Fourth Meditation.
Positivism.

I seek no quarrel with words, even when they provoke it. Positivism is a word, in language a barbarism, in philosophy a presumption. Unlike Geology, Ideology, Theology, Physics, it qualifies a doctrine, not by its object, but by its supposed merit. All science pretends to positiveness—that is, to be founded upon fact and truth. But "Positivism" alone arrogates to itself this quality. It is an arrogance, in my opinion, radically unjustifiable.

I knew its founder, M. Auguste Comte, personally. I had some communication with him in the period from 1824 to 1830. I then was struck by the elevation of his sentiments and by the vigor of his mind. In October, 1832, at the moment when I was entering upon my functions as Minister of Public Instruction, he came to me and formally demanded that I should create for him in the "College of France" a professorship of general history for the physical and mathematical sciences. I see no cause to express myself here otherwise than I have already done in my "Memoirs" as to the impression produced upon me by his conversation and his personal bearing. "He explained to me drearily and confusedly his views upon man, society, civilization, religion, philosophy, history. He was a man single-minded, honest, of profound convictions, devoted to his own ideas, in appearance modest, although at heart prodigiously vain; he sincerely believed that it was his calling to open a new era for the mind of man and for human society. While listening to him, I could hardly refrain from expressing my astonishment that a mind so vigorous should at the same time be so narrow as not even to perceive the nature and bearing of the facts with which he was dealing, and the questions which he was authoritatively deciding; that a character so disinterested should not be warned by his own proper sentiments—which were moral in spite of his system—of its falsity and its negation of morality. I did not even make any attempt at discussion with M. Comte: his sincerity, his enthusiasm, and the delusion that blinded him, inspired me with that sad esteem that takes refuge in silence. Had I even judged it fitting to create the chair which he demanded, I should not for a moment have dreamed of assigning it to him." [Footnote 44]
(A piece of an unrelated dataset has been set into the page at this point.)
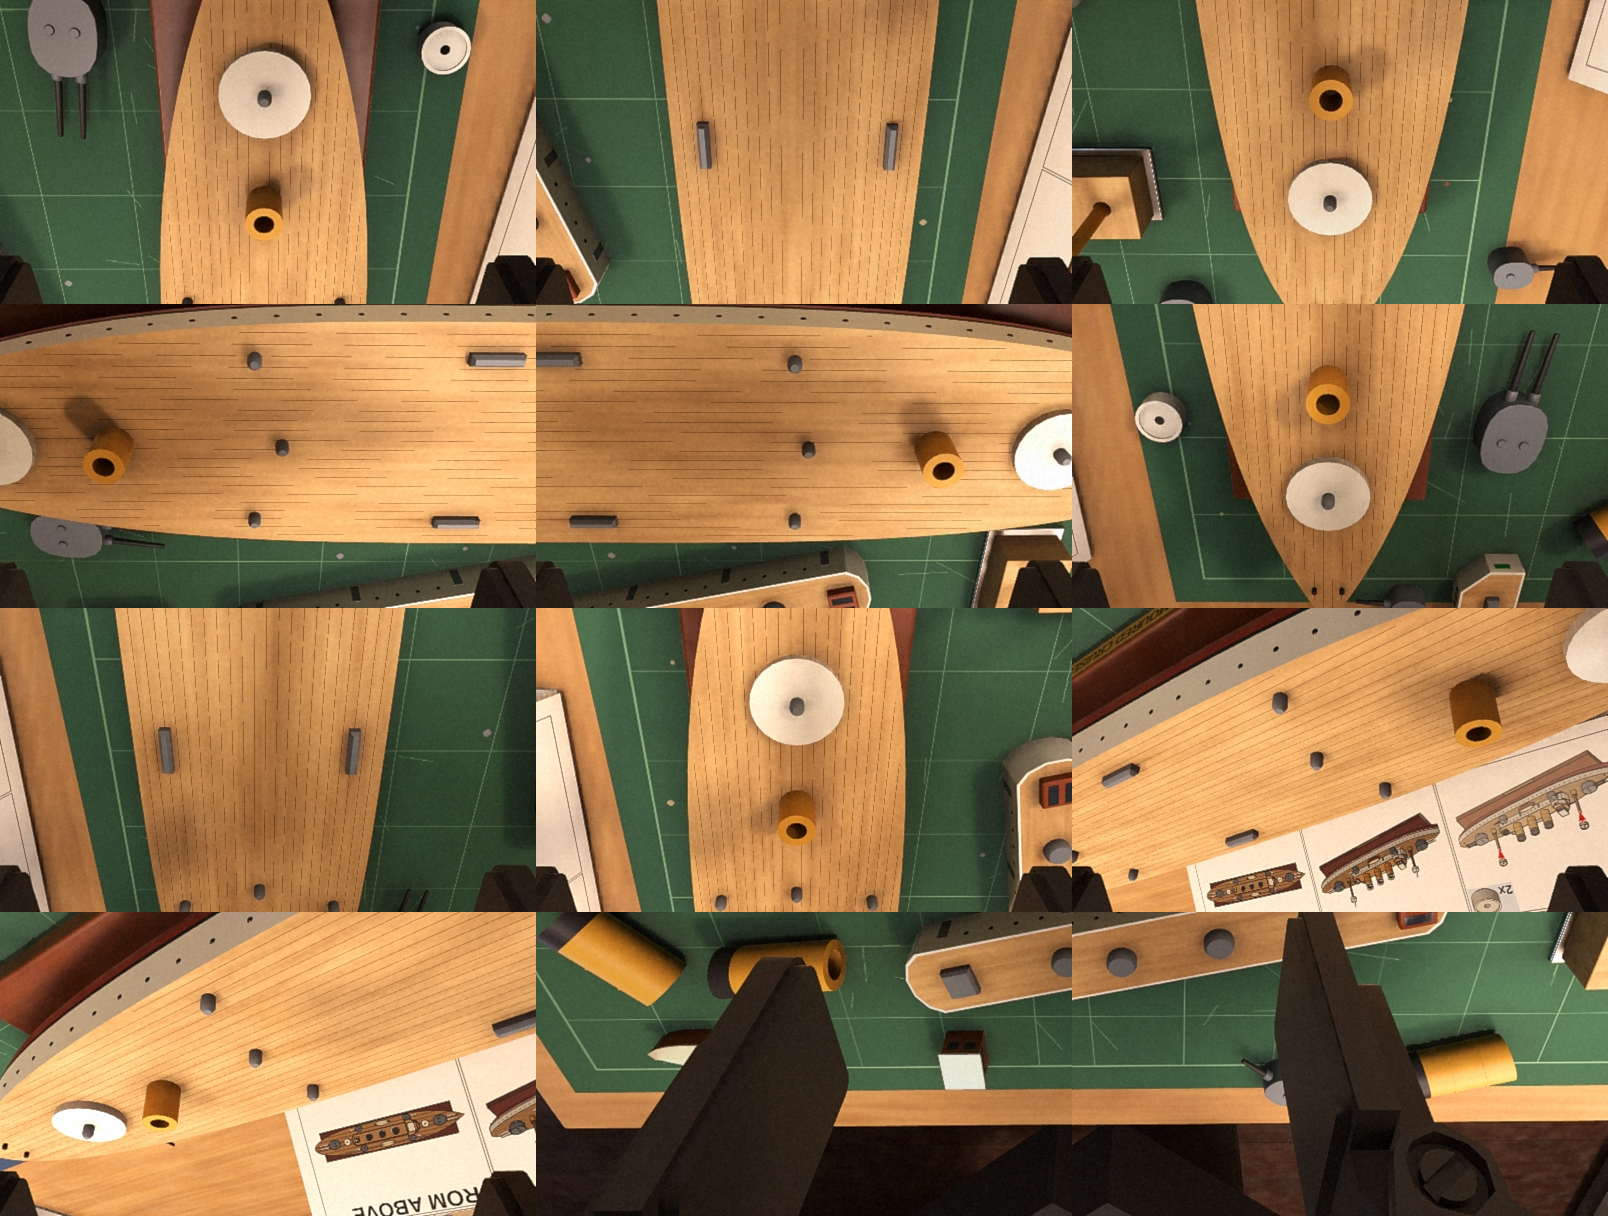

[Footnote 44: "Mémoires pour servir a l'histoire de mon temps," t. iii, pp. 125-7. In the sixth volume of these Mémoires I have rectified an error inadvertently committed by me as to the epoch of my first relations with M. Auguste Comte.]

I should have been as silent and still more sad if I had then known the trials through which M. Auguste Comte had already passed. He had been, in 1823, a prey to a violent attack of mental alienation, and in 1827, during a paroxysm of gloomy melancholy, he had thrown himself from the Pont des Arts into the Seine, but had been rescued by one of the king's guard. More than once, in the course of his subsequent life, this mental trouble seemed upon the point of recurring.

Many will be tempted to demand how a man so little master of himself, and whose mind was under so little government, could ever have succeeded in producing a doctrine so considerable, and in exercising such real influence upon the philosophical world. The fact is nevertheless beyond question. Whether the cause is to be referred to the merit of M. Comte and of his doctrine, or to the state of men's minds at the time, it is certain that not only in France but in Europe, and particularly in England, numerous and honorable disciples came over to his ideas, and that Positivism became a school wanting neither in sincerity nor credit. When such men as M. Littré, at Paris, and Mr. J. Stuart Mill, in London, declare themselves his adherents, the doctrine has claims to a serious examination.